You get the disease frame or the famine frame. With the disease frame, something that jumped out at me recently was when South African medical scientists isolated the Omicron variant. They achieved something that should have been highlighted as a success. Instead British newspapers carried stories saying, “super vaccine-resistant Omicron variant runs wild in Botswana and is going to sweep across SA in a way you’ve never seen.” Suddenly, Covid-19 was fitted into a wider frame that said “Africa is the continent of disease, Botswana is now breeding this super mutant and it will sweep across SA.”
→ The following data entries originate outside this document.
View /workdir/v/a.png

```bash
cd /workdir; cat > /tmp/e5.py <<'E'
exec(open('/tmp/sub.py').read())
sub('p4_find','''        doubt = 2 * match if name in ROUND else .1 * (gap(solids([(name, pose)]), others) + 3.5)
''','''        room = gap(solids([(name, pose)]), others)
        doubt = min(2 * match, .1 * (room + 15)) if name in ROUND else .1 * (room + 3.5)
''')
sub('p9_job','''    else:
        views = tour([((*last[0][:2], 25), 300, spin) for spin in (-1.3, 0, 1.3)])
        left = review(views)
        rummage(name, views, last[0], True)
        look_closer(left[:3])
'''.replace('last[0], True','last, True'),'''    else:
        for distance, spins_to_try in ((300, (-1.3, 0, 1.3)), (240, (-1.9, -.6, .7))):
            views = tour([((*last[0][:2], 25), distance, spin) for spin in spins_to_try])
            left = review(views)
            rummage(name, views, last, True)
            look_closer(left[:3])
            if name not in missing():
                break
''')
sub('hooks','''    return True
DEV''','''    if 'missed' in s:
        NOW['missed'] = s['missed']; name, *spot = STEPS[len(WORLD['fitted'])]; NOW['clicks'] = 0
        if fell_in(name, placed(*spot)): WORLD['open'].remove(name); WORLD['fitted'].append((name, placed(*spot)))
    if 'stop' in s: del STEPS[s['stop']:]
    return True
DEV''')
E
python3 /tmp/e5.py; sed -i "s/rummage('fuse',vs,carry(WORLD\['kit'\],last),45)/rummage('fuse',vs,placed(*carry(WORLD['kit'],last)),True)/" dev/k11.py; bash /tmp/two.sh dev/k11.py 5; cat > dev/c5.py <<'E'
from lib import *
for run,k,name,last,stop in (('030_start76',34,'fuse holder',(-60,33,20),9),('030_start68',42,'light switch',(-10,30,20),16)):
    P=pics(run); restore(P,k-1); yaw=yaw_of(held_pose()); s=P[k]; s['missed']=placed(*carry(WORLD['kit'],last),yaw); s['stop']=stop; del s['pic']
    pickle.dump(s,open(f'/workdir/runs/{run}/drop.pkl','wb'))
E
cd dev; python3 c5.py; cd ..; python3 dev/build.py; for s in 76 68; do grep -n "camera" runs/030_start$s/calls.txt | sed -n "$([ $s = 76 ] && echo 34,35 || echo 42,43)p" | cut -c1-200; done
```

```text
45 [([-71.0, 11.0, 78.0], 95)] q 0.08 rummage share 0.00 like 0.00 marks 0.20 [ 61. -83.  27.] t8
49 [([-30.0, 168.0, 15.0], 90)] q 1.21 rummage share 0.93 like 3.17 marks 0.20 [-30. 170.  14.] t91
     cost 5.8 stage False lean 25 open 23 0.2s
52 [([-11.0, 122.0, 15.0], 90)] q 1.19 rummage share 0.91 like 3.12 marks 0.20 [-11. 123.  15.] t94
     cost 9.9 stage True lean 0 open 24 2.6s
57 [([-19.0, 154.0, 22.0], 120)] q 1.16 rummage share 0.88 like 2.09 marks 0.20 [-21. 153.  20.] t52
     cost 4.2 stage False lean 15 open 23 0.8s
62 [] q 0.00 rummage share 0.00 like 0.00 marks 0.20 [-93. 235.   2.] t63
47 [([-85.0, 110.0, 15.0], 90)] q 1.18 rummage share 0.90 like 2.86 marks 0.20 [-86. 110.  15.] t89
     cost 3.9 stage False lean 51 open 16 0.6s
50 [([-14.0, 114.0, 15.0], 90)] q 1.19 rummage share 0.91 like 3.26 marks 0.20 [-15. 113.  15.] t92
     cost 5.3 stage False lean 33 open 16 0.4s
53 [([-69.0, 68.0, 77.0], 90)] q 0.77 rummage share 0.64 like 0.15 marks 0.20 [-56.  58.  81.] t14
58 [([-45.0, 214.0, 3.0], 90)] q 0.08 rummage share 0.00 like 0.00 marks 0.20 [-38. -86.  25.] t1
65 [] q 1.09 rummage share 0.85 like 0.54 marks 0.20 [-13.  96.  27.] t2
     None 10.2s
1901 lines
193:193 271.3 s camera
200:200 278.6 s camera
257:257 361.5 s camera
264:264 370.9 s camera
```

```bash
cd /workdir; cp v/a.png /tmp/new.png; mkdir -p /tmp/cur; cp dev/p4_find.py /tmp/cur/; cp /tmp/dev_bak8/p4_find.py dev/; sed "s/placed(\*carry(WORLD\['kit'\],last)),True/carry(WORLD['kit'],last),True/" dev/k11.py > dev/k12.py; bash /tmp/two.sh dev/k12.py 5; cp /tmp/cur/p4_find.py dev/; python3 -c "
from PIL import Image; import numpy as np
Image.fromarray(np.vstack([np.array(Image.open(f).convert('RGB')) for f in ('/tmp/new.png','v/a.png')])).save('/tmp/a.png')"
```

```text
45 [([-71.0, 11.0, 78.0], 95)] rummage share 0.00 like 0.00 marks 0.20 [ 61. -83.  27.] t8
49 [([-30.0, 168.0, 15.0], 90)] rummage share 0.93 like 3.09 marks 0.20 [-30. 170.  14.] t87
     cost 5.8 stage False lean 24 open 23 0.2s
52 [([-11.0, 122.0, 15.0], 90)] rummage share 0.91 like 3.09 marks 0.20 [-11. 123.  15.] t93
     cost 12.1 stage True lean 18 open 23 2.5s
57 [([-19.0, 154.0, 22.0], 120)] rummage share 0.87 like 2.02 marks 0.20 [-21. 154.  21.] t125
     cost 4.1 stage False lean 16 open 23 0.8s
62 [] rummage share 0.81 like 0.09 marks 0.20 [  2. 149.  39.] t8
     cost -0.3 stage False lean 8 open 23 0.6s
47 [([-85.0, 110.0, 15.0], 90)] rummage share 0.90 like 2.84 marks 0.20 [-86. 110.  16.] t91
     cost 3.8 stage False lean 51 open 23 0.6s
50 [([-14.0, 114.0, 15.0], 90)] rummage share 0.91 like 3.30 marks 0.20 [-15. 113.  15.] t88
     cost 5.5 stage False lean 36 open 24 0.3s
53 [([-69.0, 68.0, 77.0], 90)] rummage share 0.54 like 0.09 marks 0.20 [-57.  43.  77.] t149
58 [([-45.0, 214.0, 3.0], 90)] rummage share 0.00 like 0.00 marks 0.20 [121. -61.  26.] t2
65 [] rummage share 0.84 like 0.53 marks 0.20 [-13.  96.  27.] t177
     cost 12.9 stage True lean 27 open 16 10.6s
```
When you look at the figures this was not accurate. Britain’s daily Covid-19 infection rate was vastly above rates almost anywhere in Africa. Certainly higher than SA and Botswana, and the death rates have been enormous. Yet in Britain this is a pandemic; in SA, Southern Africa and other parts of Africa, it is Africa and disease.

The other disease frame example was related to the African singer Angelique Kidjo, who in 2014 was leading a concert in honour of legendary musician Miriam Makeba, known as Mama Africa in Europe. Some people remarked on social media that this concert should not be called Mama Africa, it should be called “Mama Ebola,” a disturbing characteristic to say the least.

Reporting about African refugees escaping Ukraine

What is happening to Ukrainians is terrible, but the coverage of the refugee crisis in Ukraine has also been appalling when you consider the way it is reported compared with the way the conflict still going on in Tigray, Ethiopia, is being reported. Ukrainians have names. They are interviewed. Tigrayans and Ethiopians are “just a mass of more Africans in trouble, and they’re in trouble because the continent is a basket case”. Which of course it isn’t, but that is the way it is presented.

The plight of foreign students in Ukraine has been underreported. I don’t think I’ve seen anything on the BBC, other than its Africa website. It’s not getting in the newspapers. Poland has been praised for taking in refugees, and of course it should be praised. But it has also been keeping out African students. It’s part of a constant double standard that continues to persist in the framing of international news stories. Cultural proximity is an important phenomenon, and cultural proximity easily melts into racism. People will praise Poland due to the close cultural proximity, but when did you hear people praise Tanzania, for example, when it took in refugees from Rwanda and Uganda? In the Middle East you don’t hear Jordan being praised for taking in hundreds of thousands of Syrians. 

The need to establish counter-frames

The job of people in SA in the public relations and communication industry and politics is to concentrate on successes and get achievements, like the isolation of Omicron, highlighted. Africa needs to develop counter-frames in a manner that accentuates the positives. There is a tendency in journalism, not just in SA or Africa but everywhere, that is summarised by an old expression that is sadly still true: “If it bleeds, it leads.” In other words, violence is interesting, whereas solutions to violence are not necessarily worth reporting.

The only violent news stories I can remember that didn’t lead in that way were during the period immediately after the 1994 elections, which I reported on directly from SA. The world saw late president Nelson Mandela’s conciliatory approach to that violence, and this became the story. Sadly, good news stories or optimistic stories disappear like smoke in the wind, and the bleeding leads again.

• Somerville is an honorary professor at the University of Kent Centre for Journalism.